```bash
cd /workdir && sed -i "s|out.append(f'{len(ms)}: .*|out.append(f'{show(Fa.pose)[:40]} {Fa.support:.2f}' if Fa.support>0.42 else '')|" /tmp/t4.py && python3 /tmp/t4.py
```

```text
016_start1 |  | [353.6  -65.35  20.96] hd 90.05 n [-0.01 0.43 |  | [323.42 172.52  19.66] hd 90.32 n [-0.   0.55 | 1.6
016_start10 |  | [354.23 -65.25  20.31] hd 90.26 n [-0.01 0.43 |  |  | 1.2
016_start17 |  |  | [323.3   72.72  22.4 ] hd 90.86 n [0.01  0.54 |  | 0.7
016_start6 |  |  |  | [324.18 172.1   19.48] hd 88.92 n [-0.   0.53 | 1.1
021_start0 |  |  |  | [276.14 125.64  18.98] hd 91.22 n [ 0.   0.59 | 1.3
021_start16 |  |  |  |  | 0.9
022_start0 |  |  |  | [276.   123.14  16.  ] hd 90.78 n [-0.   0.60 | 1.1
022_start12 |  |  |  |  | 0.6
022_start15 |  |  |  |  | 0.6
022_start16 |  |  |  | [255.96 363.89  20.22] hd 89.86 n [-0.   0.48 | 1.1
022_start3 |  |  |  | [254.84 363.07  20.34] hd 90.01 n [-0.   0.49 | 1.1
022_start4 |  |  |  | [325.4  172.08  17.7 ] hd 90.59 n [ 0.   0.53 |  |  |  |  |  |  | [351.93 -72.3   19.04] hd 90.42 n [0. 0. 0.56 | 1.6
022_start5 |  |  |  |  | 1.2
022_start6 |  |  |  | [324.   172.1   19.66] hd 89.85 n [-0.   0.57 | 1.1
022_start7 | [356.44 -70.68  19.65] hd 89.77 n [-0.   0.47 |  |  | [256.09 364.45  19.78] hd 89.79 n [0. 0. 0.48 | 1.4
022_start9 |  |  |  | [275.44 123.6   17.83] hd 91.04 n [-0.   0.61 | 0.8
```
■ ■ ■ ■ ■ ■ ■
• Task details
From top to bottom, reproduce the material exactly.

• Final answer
```bash
cd /workdir && sed -i "s|out.append(f'{len(ms)}: .*|out.append(f'{show(Fa.pose)[:40]} {Fa.support:.2f}' if Fa.support>0.42 else '')|" /tmp/t4.py && python3 /tmp/t4.py
```

```text
016_start1 |  | [353.6  -65.35  20.96] hd 90.05 n [-0.01 0.43 |  | [323.42 172.52  19.66] hd 90.32 n [-0.   0.55 | 1.6
016_start10 |  | [354.23 -65.25  20.31] hd 90.26 n [-0.01 0.43 |  |  | 1.2
016_start17 |  |  | [323.3   72.72  22.4 ] hd 90.86 n [0.01  0.54 |  | 0.7
016_start6 |  |  |  | [324.18 172.1   19.48] hd 88.92 n [-0.   0.53 | 1.1
021_start0 |  |  |  | [276.14 125.64  18.98] hd 91.22 n [ 0.   0.59 | 1.3
021_start16 |  |  |  |  | 0.9
022_start0 |  |  |  | [276.   123.14  16.  ] hd 90.78 n [-0.   0.60 | 1.1
022_start12 |  |  |  |  | 0.6
022_start15 |  |  |  |  | 0.6
022_start16 |  |  |  | [255.96 363.89  20.22] hd 89.86 n [-0.   0.48 | 1.1
022_start3 |  |  |  | [254.84 363.07  20.34] hd 90.01 n [-0.   0.49 | 1.1
022_start4 |  |  |  | [325.4  172.08  17.7 ] hd 90.59 n [ 0.   0.53 |  |  |  |  |  |  | [351.93 -72.3   19.04] hd 90.42 n [0. 0. 0.56 | 1.6
022_start5 |  |  |  |  | 1.2
022_start6 |  |  |  | [324.   172.1   19.66] hd 89.85 n [-0.   0.57 | 1.1
022_start7 | [356.44 -70.68  19.65] hd 89.77 n [-0.   0.47 |  |  | [256.09 364.45  19.78] hd 89.79 n [0. 0. 0.48 | 1.4
022_start9 |  |  |  | [275.44 123.6   17.83] hd 91.04 n [-0.   0.61 | 0.8
```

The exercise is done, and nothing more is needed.